Hal terpenting dalam artikel ini adalah kesulitan yang dialami Sarafan Mobile akibat tindakan Apple serta proses respons hukum yang ditempuh. Kisah Viktor yang meminta dukungan komunitas pengembang tidak hanya menarik bagi para pengembang, tetapi juga dapat meningkatkan kesadaran tentang ketimpangan kekuasaan antara platform besar dan pengembang individu.

1 komentar

 
GN⁺ 2023-11-24
Komentar Hacker News
  • Jika alasan aplikasi diturunkan dari App Store adalah ulasan palsu, ini tampaknya merupakan tindakan yang tidak tepat. Menghapus ulasannya memang benar, tetapi menutup akun pengembang memberi pesaing kesempatan untuk membeli ulasan palsu dan menyingkirkan kompetisi. Pengembang tidak bisa mengkurasi atau menolak ulasan, jadi tidak ada cara untuk mencegahnya.
  • Semua orang punya sebagian tanggung jawab karena telah menjadikan Apple sebagai penjaga gerbang bagi pengembang aplikasi. Saya bisa membuat software dan memonetisasinya lewat aplikasi, tetapi pengembangan aplikasi berjalan lambat karena saya tidak ingin memberi lebih banyak kekuasaan kepada Apple atau Google. Namun, tetap ada kesenangan dalam rilis berkala dan proses build.
  • Aplikasi-aplikasi tersebut tampaknya tidak cukup bernilai untuk menghasilkan pendapatan $33.000 per bulan, jadi patut dicurigai ada semacam manipulasi.

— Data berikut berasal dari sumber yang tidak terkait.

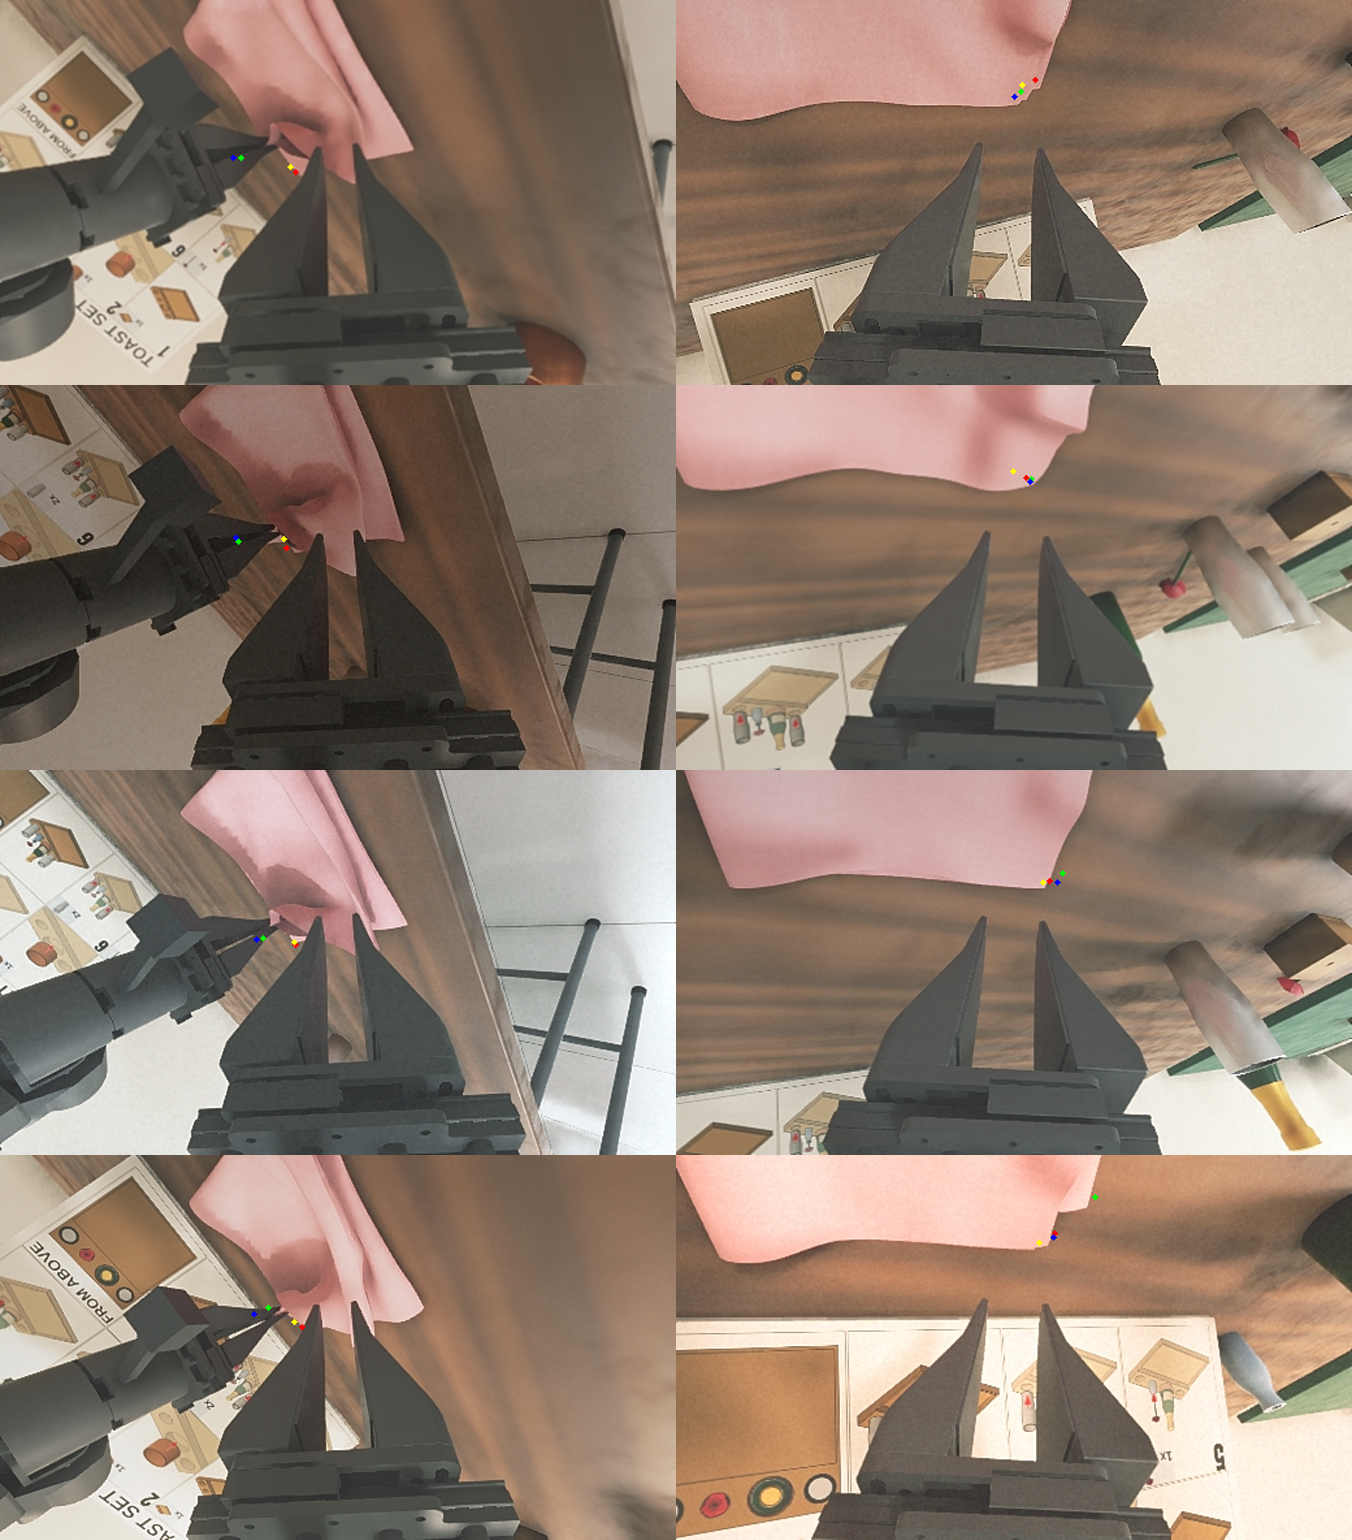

  • Jika membaca ulasan teks di Google Play, aplikasi-aplikasi ini tampaknya termasuk jenis yang meminta langganan yang tidak perlu dan sangat memaksa pengguna untuk memberi ulasan. Ada kesenjangan besar antara rata-rata ulasan teks dan ulasan yang hanya berupa "nilai".
  • Ini mengingatkan pada kontroversi Dash beberapa tahun lalu. Saat itu Apple mengungkap detail pelanggaran pengembang setelah mendapat penolakan besar dari komunitas pengembang aplikasi.

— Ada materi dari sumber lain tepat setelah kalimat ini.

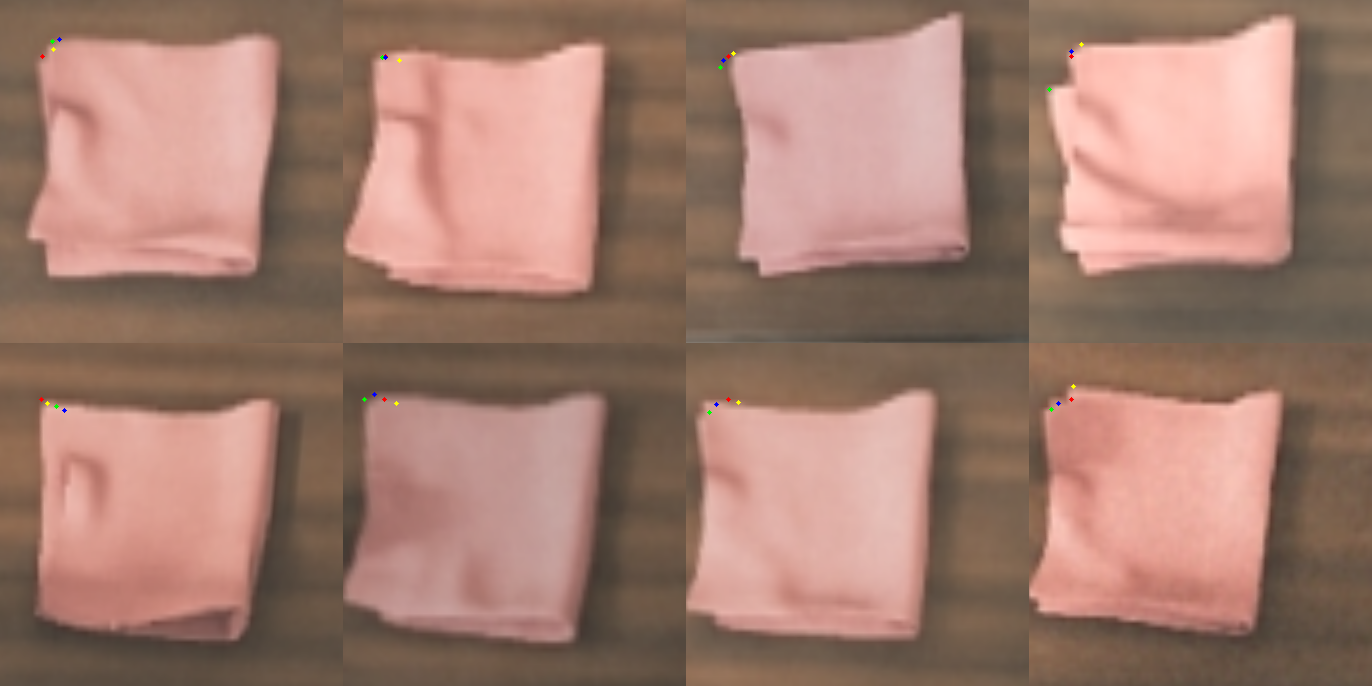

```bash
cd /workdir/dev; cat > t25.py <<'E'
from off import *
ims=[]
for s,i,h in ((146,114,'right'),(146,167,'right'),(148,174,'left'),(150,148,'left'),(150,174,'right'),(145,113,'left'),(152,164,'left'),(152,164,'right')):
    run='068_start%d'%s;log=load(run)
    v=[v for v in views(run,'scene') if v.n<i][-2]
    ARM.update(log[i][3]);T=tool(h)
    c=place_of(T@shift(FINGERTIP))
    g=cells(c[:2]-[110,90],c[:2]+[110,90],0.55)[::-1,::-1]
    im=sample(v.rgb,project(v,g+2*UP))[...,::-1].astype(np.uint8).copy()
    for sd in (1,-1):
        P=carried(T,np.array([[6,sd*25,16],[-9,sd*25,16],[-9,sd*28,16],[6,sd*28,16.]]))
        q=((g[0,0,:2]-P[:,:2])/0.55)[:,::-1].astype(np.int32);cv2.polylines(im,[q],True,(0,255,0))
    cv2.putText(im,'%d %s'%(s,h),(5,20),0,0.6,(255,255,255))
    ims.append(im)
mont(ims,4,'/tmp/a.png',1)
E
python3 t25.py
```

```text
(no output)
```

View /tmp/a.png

  • Bukan berarti saya membela cara kerja ekosistem Apple, tetapi aplikasi-aplikasi ini tampaknya mendorong pengguna ke pembayaran berbayar dan pengembang seolah sepenuhnya mengabaikan bagian itu. Itu adalah hal yang tidak disukai Apple.
  • Dalam kasus ini, uang pendapatannya pergi ke mana? Apakah dikembalikan kepada orang-orang yang membeli aplikasinya, atau pada dasarnya dicuri oleh Apple?

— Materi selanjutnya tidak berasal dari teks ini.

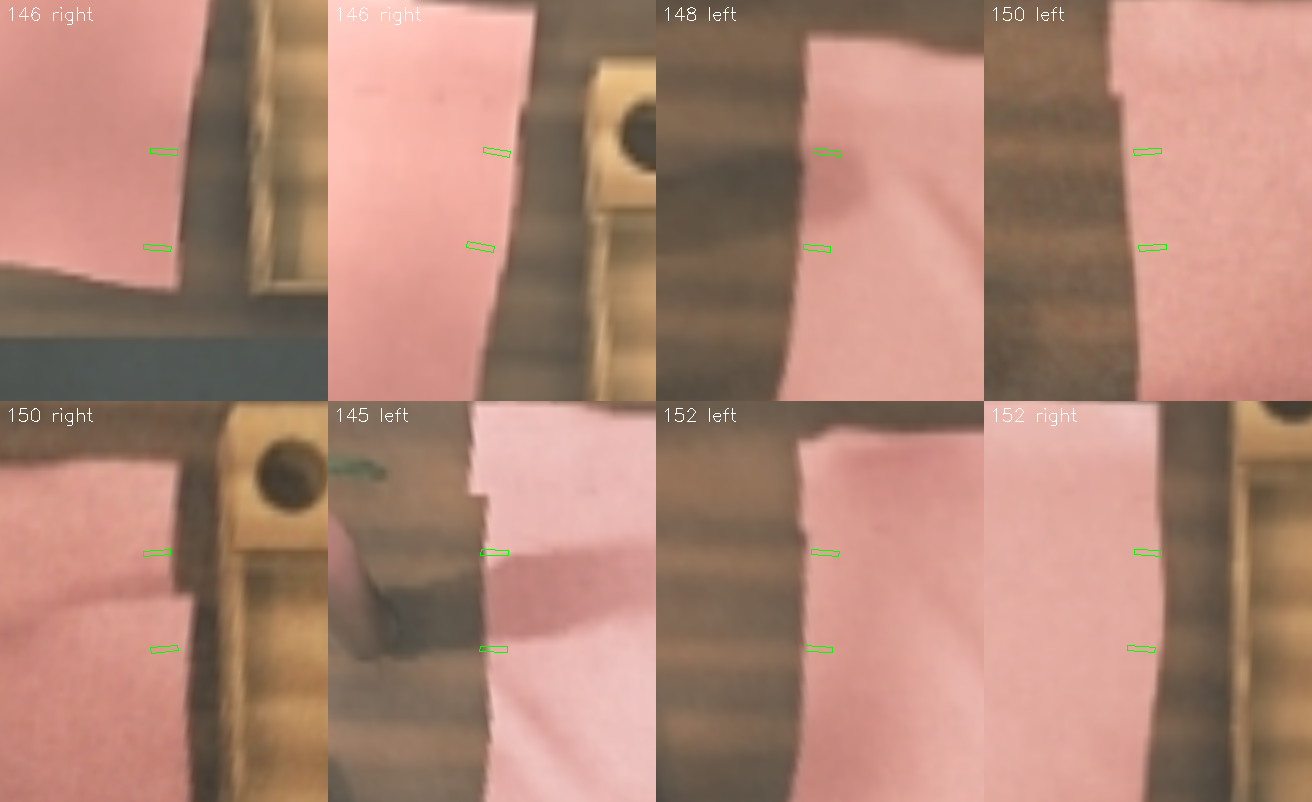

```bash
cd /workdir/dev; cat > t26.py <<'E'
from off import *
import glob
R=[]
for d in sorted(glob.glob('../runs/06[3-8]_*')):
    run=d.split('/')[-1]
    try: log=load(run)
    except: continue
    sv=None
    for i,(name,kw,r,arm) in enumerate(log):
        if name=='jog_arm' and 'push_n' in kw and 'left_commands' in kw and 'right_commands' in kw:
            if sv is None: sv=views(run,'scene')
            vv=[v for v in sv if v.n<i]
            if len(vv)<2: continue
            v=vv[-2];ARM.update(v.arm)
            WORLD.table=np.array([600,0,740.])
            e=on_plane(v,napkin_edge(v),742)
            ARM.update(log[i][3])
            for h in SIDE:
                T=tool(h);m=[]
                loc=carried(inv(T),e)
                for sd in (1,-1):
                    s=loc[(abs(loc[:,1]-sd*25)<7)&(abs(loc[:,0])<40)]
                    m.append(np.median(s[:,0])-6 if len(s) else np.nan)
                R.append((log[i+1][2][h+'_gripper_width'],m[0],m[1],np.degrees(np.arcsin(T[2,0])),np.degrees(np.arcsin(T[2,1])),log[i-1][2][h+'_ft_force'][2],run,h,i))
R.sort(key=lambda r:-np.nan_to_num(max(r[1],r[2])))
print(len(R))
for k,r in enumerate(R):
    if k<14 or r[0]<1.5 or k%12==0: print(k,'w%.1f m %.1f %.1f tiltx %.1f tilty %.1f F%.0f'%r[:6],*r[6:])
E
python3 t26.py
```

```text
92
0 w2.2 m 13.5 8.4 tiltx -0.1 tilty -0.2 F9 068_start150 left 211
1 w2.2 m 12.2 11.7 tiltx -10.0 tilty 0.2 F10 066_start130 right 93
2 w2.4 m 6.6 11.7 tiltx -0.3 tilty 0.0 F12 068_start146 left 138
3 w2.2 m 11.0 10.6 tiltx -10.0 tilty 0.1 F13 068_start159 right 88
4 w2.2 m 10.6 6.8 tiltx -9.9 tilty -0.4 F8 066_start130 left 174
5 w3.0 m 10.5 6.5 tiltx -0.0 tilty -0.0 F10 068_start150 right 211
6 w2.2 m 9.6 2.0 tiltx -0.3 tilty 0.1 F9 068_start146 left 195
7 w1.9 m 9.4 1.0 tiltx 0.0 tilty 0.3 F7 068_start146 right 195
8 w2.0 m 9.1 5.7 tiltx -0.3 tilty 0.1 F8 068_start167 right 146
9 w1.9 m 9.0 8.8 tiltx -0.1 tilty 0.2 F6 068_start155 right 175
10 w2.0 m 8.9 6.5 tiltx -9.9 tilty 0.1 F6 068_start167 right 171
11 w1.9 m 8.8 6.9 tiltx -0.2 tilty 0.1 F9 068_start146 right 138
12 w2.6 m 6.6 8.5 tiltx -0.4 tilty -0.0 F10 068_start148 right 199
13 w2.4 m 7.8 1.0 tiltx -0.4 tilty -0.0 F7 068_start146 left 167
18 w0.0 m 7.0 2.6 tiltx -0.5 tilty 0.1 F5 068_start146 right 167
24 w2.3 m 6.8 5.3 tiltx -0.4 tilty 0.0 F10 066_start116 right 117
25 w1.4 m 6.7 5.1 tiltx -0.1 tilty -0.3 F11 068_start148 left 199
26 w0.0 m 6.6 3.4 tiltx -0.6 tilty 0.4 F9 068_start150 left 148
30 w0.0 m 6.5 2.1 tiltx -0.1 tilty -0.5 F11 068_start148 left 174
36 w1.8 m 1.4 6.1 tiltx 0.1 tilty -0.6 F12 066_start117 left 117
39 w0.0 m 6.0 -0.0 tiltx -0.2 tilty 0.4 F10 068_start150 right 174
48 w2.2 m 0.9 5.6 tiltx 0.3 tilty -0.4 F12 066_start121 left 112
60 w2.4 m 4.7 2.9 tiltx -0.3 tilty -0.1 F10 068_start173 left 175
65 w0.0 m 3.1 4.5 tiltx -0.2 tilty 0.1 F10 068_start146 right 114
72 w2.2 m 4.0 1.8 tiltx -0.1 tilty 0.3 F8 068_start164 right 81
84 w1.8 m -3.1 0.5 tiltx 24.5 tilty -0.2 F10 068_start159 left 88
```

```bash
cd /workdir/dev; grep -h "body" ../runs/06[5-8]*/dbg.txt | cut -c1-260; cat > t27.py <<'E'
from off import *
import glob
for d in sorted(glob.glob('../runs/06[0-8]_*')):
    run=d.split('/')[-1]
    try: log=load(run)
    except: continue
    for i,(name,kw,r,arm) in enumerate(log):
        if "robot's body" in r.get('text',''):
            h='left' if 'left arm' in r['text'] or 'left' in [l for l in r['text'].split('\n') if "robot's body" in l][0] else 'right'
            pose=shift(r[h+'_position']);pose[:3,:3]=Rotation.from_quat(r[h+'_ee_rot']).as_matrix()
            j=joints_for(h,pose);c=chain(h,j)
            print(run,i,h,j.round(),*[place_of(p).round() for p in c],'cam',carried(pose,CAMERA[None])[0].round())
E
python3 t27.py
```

  • Kalau melihat ulasan di Play Store, ini tampak seperti aplikasi tipikal yang menampilkan terlalu banyak iklan. Sebagian mengeluh tidak berfungsi, sebagian puas. Bisnis seperti biasa. Saya tidak yakin kenapa sampai ditutup, tetapi mungkin pesaing benar-benar merugikan mereka dengan ulasan palsu.
  • Saya tidak tahu hukum di Chile, tetapi tindakan Apple seperti ini ilegal di banyak negara, dan pengembang bisa mendapat ganti rugi. Apa pun isi syarat platform, mengetahui hukum di negara sendiri bisa membantu menghindari masalah yang tidak perlu. Untuk mengurangi risiko seperti ini, merilis aplikasi hanya di negara tertentu mungkin masuk akal bagi sebagian pengembang.
  • Jika membaca beberapa ulasan Play Store untuk aplikasi-aplikasi ini, Anda bisa langsung tahu ada sesuatu yang aneh. Mereka meminta ulasan hanya 20 detik setelah instalasi, dan sebagian besar ulasan bintang 5 tampak palsu.